The report says bio-based materials are only truly renewable if the ecosystems that produce them have enough time and space to regenerate.

The report says bio-based materials are only truly renewable if the ecosystems that produce them have enough time and space to regenerate.

It warns that when extraction outpaces recovery, and where soil health, biodiversity or land use are damaged, materials that appear renewable can become effectively finite.

The foundation said better policy alignment could help countries capture more value from bio-based materials by supporting regenerative production, local processing, recirculation systems and secondary material markets.

It also said this could reduce pressure on virgin resources, strengthen supply chain resilience and create skilled jobs across agriculture, manufacturing, repair, recycling and biorefining.

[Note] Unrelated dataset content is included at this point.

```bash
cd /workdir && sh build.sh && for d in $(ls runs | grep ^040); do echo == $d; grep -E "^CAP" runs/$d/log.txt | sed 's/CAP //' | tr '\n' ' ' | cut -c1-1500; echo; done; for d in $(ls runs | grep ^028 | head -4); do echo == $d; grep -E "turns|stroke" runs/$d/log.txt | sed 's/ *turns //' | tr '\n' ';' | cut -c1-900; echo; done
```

The report sets out five policy pillars for governments, including circular design standards for bio-based materials, safer and more effective material circulation, financial incentives for regenerative production, investment in infrastructure and cross-border collaboration.

These measures could include reviewing waste classifications that prevent biomass and residues from being used as secondary feedstocks, reducing VAT on repair and secondary applications, and using eco-modulated extended producer responsibility schemes.

The foundation said stronger traceability and transparency will also be needed to ensure bio-based products are not linked to land conversion, biodiversity loss or poor working conditions.

The report comes as more than 100 countries have adopted national circular economy roadmaps or action plans.

However, the foundation warned that many of these policies still do not fully address how bio-based materials are sourced, used across multiple applications and eventually returned safely to natural systems.

It said aligning circular economy and bioeconomy policies would help shift the focus from replacing one material with another to designing systems that preserve value, reduce waste and regenerate nature.